The Body of St. Nicholas Lay in Myra

Dan Graves, MSL

The Body of St. Nicholas Lay in Myra

Santa Claus for real? There was a St. Nicholas. Unfortunately, we have little sure knowledge about him. According to legend, in the fourth century, in the town of Patara, in the Asian province of Lycia, a childless couple prayed for a son. Their prayers were heard and they named him Nicholas. Even as a baby, he showed marks of holiness.

The legend says that young Nicholas sought God earnestly, learned scriptures, fasted often and prayed much. His parents died while he was still a young man, and he inherited their property. From the start he determined to use it for good. He gave assistance secretly, not wishing his good deeds to be seen. For example, when he learned that a local nobleman had fallen on hard times and was contemplating selling his daughters into prostitution, he secretly threw gold into the house to enable the girls to marry and escape degradation. Some versions say he threw the gold down the chimney where it lodged in stockings they had hung up to dry. By such tactics, he rescued many people from moneylenders and provided clothes for the naked.

Later he sailed to Palestine to tour the places where Christ had walked. On the way, says the story, Satan raised a great storm, hoping to destroy the ship. Desperate, the sailors cried to Nicholas to pray for them. He did, and the sea immediately became calm. Shortly afterward, one of the sailors slipped while climbing the mast and fell to the deck where he lay dead. In answer to Nicholas' prayers, God restored the seaman to life.

After visiting the shrines at Jerusalem, he boarded a ship for Lycia. The Lord had forbidden him to become a hermit as he wished. Plotting evil, the sailors steered in the wrong direction. Nicholas prayed. A storm arose and blew the boat to Lycia.

Myra was the chief city of Lycia. Nicholas headed to Myra. About the time of his arrival, the city's bishop died. The church seemed ready to split as its leaders argued who should be the next bishop. At that point, one of the bishops was instructed in a vision to choose the man who came to church earliest in the morning. It so happened that Nicholas was the first to church, for he rose at midnight each night to begin his day of prayer. When questioned, he responded so meekly that the assembled bishops agreed he was God's choice.

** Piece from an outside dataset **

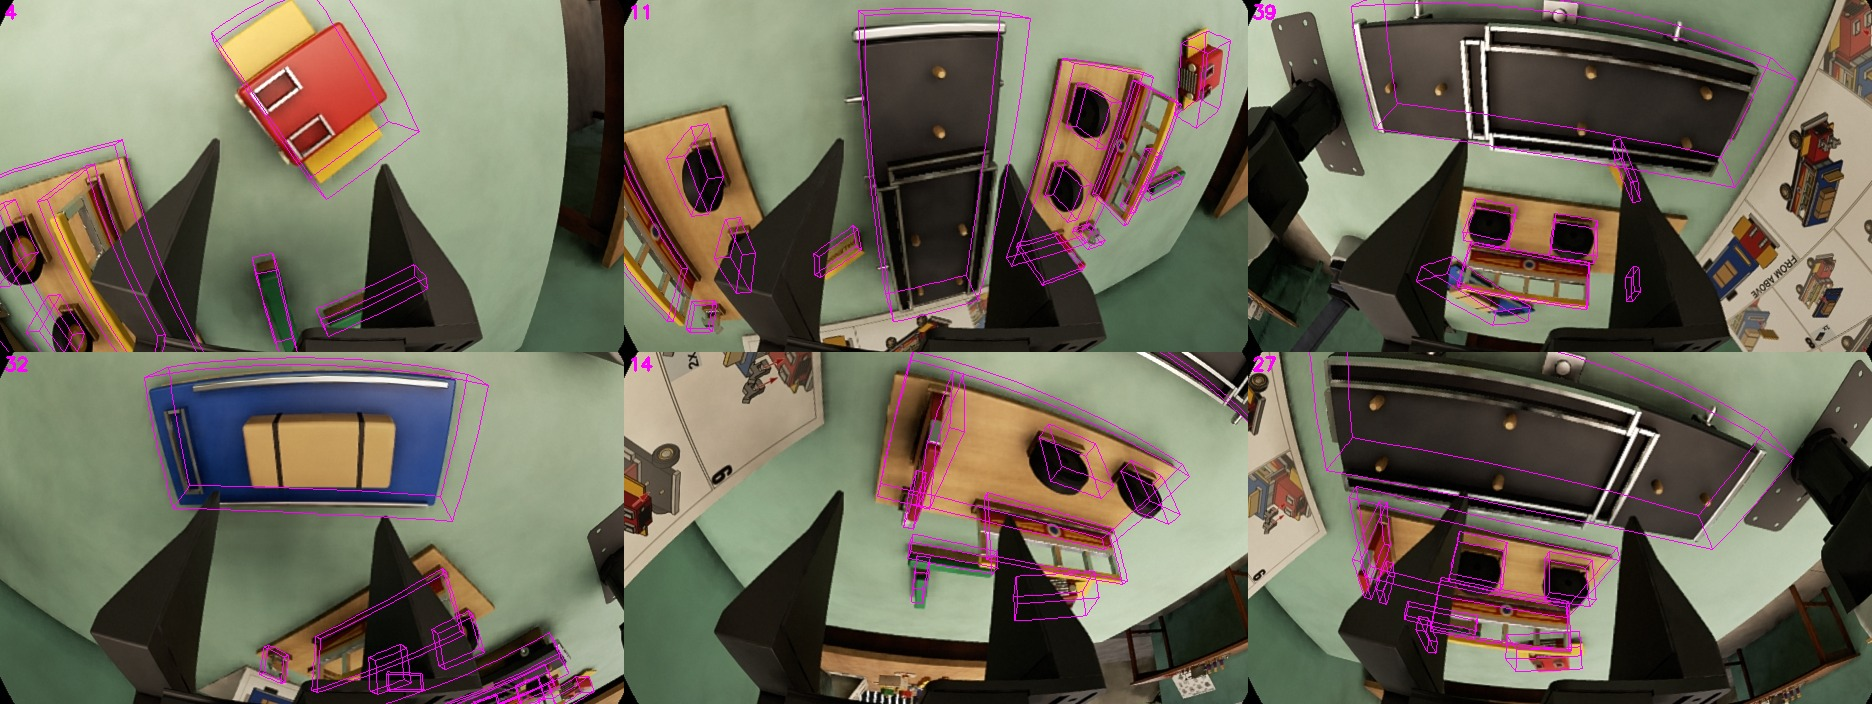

As bishop of Myra, Nicholas resisted tyrants and taught truth, especially rejecting the Arian heresy. His people loved him. Whereas before, he had done his acts of charity anonymously, he now realized that he must act openly, for he must be an example to his people. "The doors of his house were open to all. He was kind and affable to all, to orphans he was a father, to the poor a merciful giver, to the weeping a comforter, to the wronged a helper, and to all a great benefactor." He brought down a local temple of the goddess Diana, confronted unjust rulers, defended individuals who were falsely accused and prayed for relief during famine.

Nicholas attended the Council of Nicea, where he was almost stripped of his office because, frustrated with the claims of Arius against Christ, he slapped him. He was required to apologize.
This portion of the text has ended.